Bubbles floated and music blared as the masked students walked off their buses and entered William Winchester Elementary School on Wednesday morning.
“We’re so delighted to have the kids back,” said Erin Sikorski, principal of the Westminster school. “The halls are just full of life.”
For the first time since 2019, students from all over Carroll County started a school year in person.
While CCPS leaders reported the morning went smoothly, staff and students at Winchester said they were ready to be back.
Some parents said they were nervous, partly because of COVID-19, but also due to the natural parental anxiety associated with dropping your kid off for the first day of school.
Ruby Whitlow said she was excited for kindergarten because she gets to meet her teacher. Her big brother, Rockford, was also happy to be back and looks forward to making friends.
“And maybe playing with people on the playground,” the second-grader added.
The two put on their masks, which matched their outfits, in the parking lot. Their dad, Greg, expressed mixed emotions.
“I think we’re more nervous than the kids,” he added.
Their mom, Karen Litke, said the nerves weren’t necessarily related to COVID but because “this is the first time that all my babies are out of the house.”
Fourth-grader Ivy O’Marra, was also excited and nervous. “I’m really excited to see my friends,” she said. “And my backpack weighs like 10 pounds.”
She said it was filled with a water bottle, notebooks, binders and folders. O’Marra was standing next to Joanne Bowen, an instructional assistant, who was being swarmed by kids who were dropped off by their parents on the side of the building. Most were wearing masks at that moment.
“I’m actually really excited for the school year,” Bowen said. “It’s really nice to see the kids back.”
Along the sidewalk, some parents got out the cars to help their kids put on their backpacks or take pictures of them as they walked away.
Some shouted, “I love you,” and one parent said, “Keep your mask on, OK?”
Carroll County Public Schools is the only district in the region that started the school year without a mask mandate. However, a General Assembly committee will vote Sept. 14 on whether to approve a state board decision to mandate masks.
Carroll’s school board voted in late August to request exemptions to the mask mandate if it’s approved.

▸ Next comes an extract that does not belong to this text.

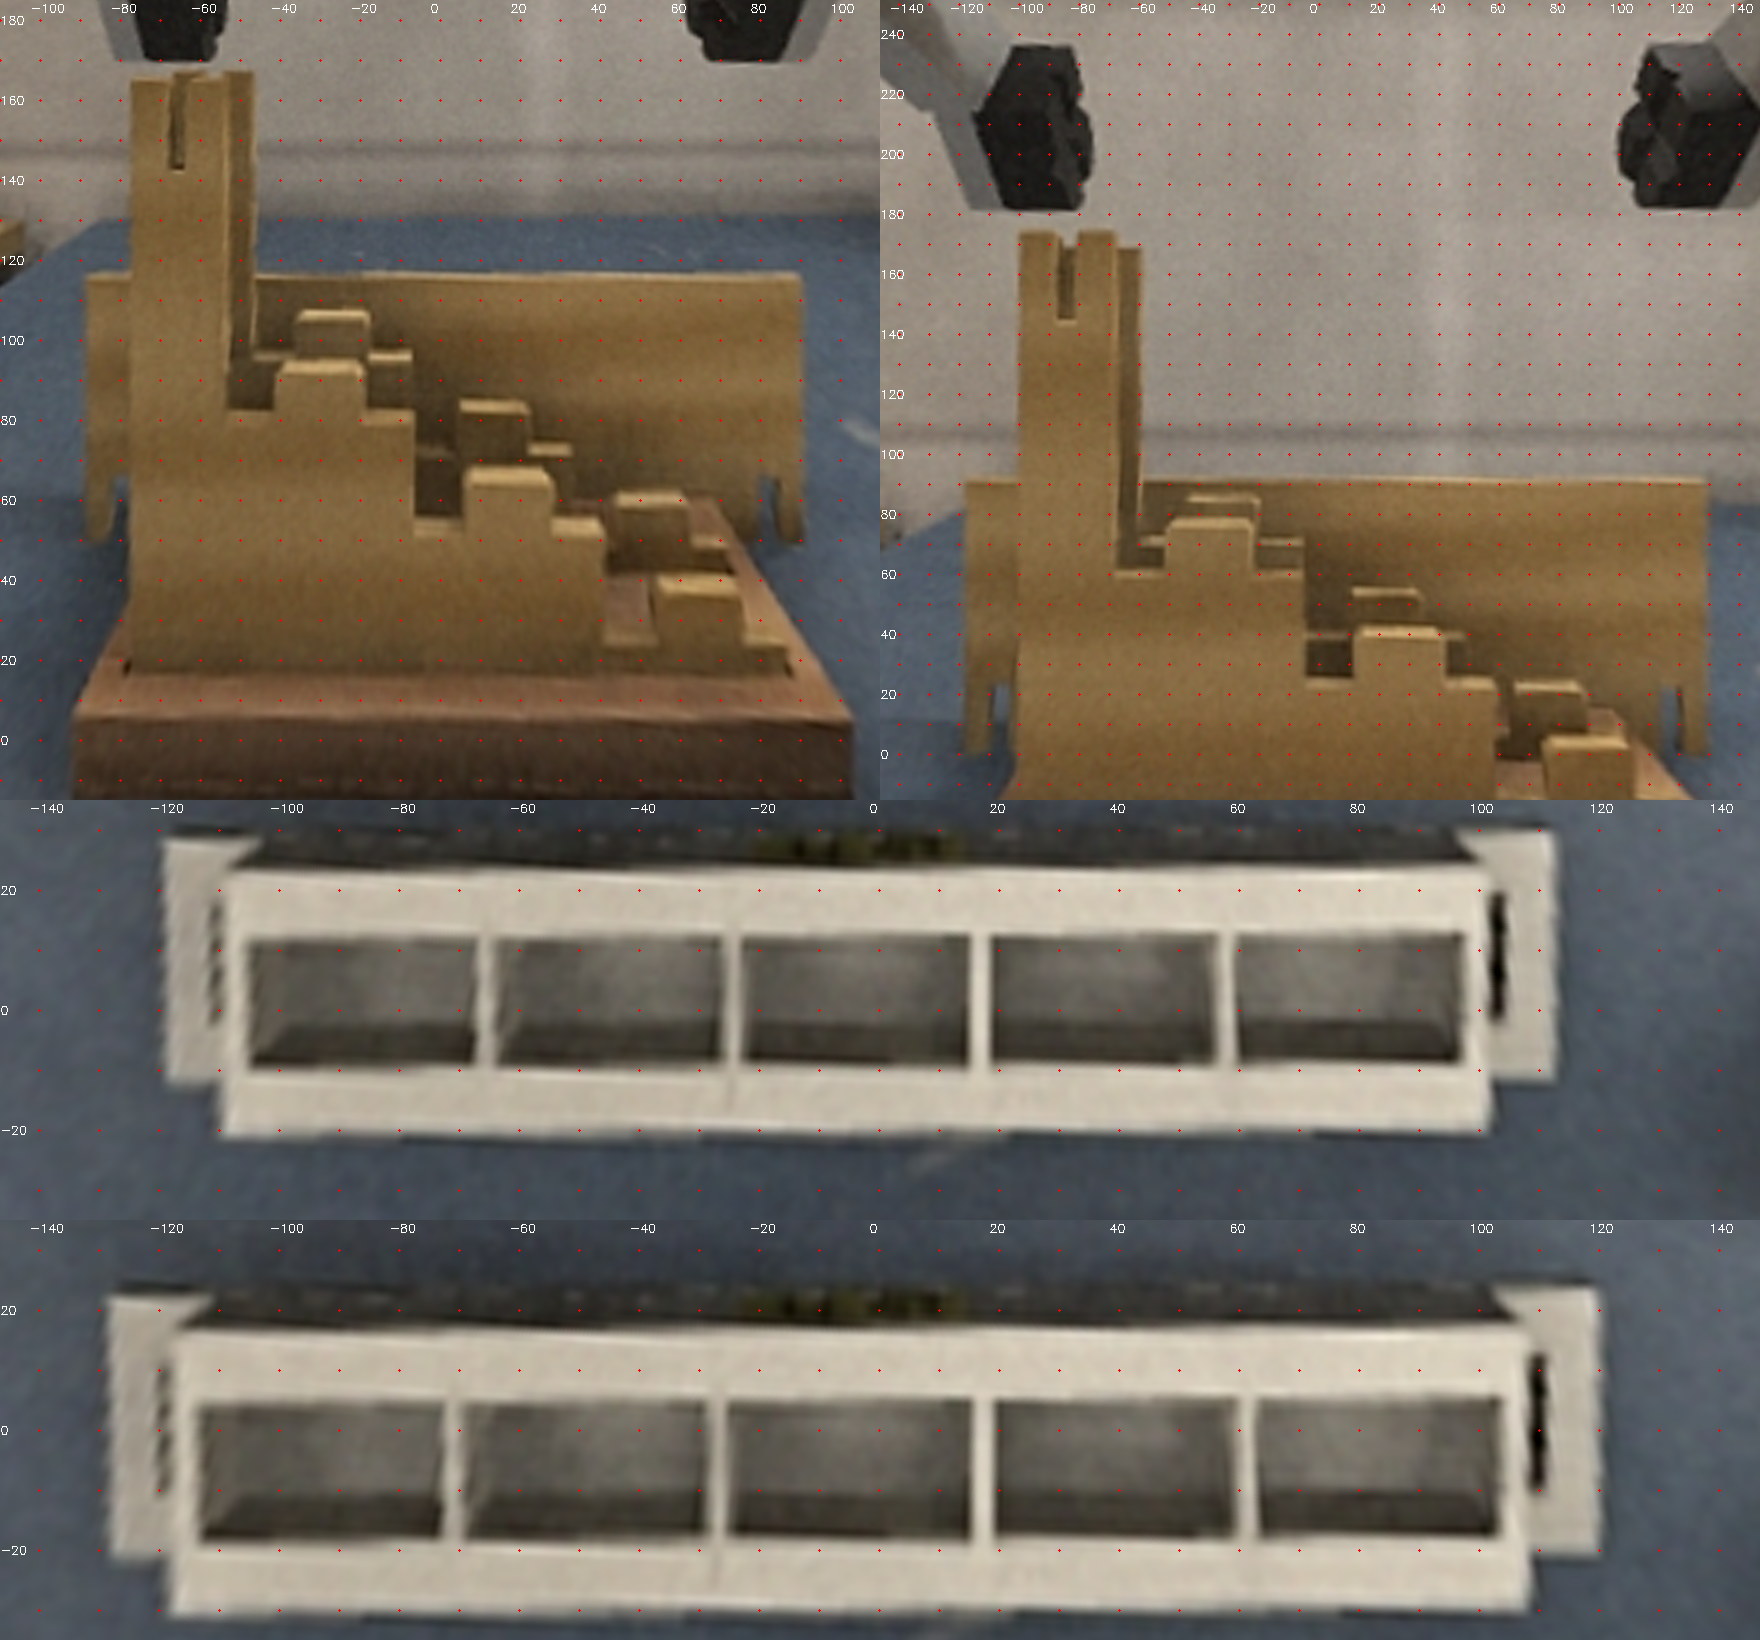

Albie Dunbar fist bumped his second-grader as he got out of the car and walked to the building. Dunbar said he’s happy that his son gets to enter a school year that looks “a little more normal.” He’s personally comfortable with his son being in school as long as the metrics and vaccine rates remain where they are.
Dunbar added wearing masks should be up to the parents.
Terrence and Jasmine Taylor, however, who were dropping off their kindergartner and fifth-grader, said they were nervous that masks were optional.
“We decided to put masks on them,” Jasmine said about their children.
Sikorski mentioned that all Winchester classrooms have air purifiers. According to the CCPS Recover Plan, the purifiers are in all student instructional spaces and some designated office areas. Health suites were provided with industrial air filtration units. Plexiglass and other personal protective equipment are available to staff and students and high-touch areas and surfaces will continue to be disinfected regularly.
As for the systemwide response to the first day, Mike Hardesty, the system’s director of transportation, said all bus routes were covered Wednesday morning and vehicles arrived on time despite delays and shortages in other jurisdictions.
Although masks are optional inside buildings, they are mandatory on buses. And Hardesty said he did not receive any reports that students were not compliant.
The only hiccups, he said, were a couple of overcrowded buses and the longer than usual parent drop-off lines that delayed buses from entering the parking lot. He said he thinks COVID could be the reason there was more parent traffic. Overall, he called Wednesday morning, “a smooth opening for us.”
Jon O’Neal, CCPS chief operating officer, agreed. He said nothing major popped up related to building concerns. Transportation was smooth and all positions, though some are temporary, were staffed, he added.